Montanio: Our clients in the entertainment industry are looking at Environmental, Social and Governance (ESG) related products to invest in and endorse. For their personal investments, we are seeing that clients want to invest around their values. If environmental protection is an important value for our client, we want to make sure their investment portfolio represents the same value. We help them evaluate investments based on the ESG criteria, and they use these same criteria when they are going to endorse a product. Not only do our clients need to believe in the endorsement, but they are very selective of who they will endorse and invest in, looking for a company that shares similar values and world views.
Q: What should independent filmmakers keep in mind when selling films overseas?
Jones: Experience counts!
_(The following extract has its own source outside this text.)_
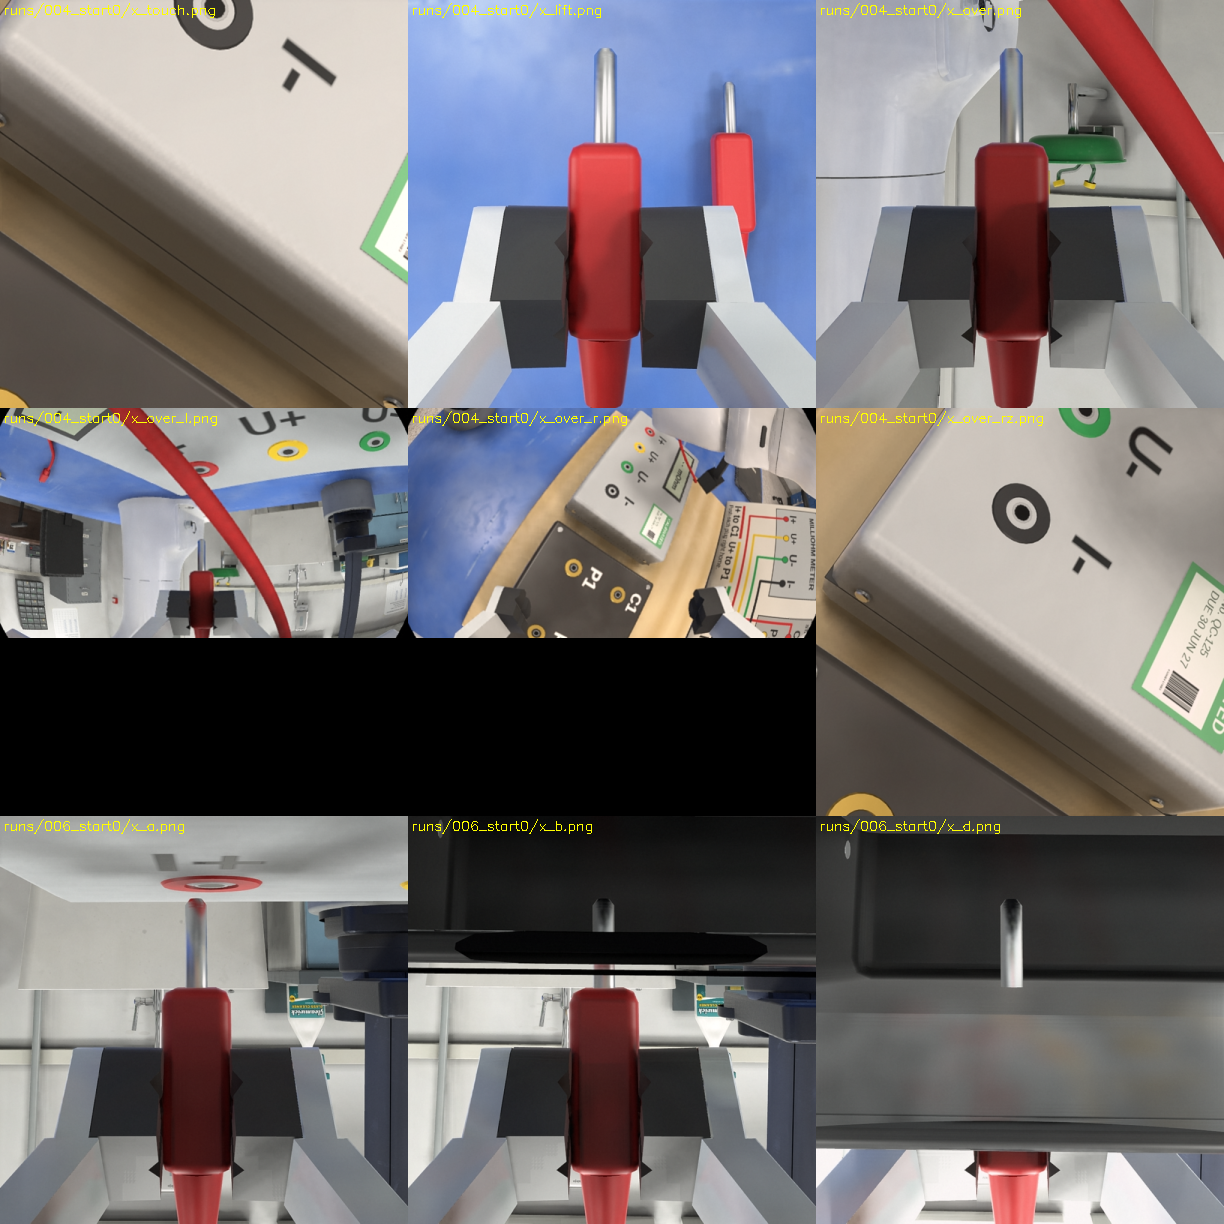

Independent filmmakers should be sure to use an experienced sales agent, who will know best not only what overseas exhibitors are able to pay, but also the ability to get the payment out of the country in question. Usually, the financial commitments a filmmaker gets from overseas are aggregated and used as collateral to obtain financing from U.S.-based banks. If any of the sales territories have a history of being difficult when it comes to payment transfers, it affects the bank’s decision to lend.
Q: What licensing issues come into play with the recent shift to virtual events, content and distribution?
Whiteside: As we’ve shifted into the virtual world, the grant of rights necessary within the licenses that producers are obtaining have expanded and, with that, have increased the overall licensing budgetary line of production. Additionally, many producers will decide to record that live event. So, for instance, if the event was via videoconference but is recorded and made available for later access, a producer has expanded the term from a single live digital event to, essentially, a perpetual term for the purposes of digital distribution of an audio/ visual product. More rights or a greater term (or both) generally means a higher fee. So, if a producer is doing a live event, these are considerations that need to be taken into account and included within the budget for that production.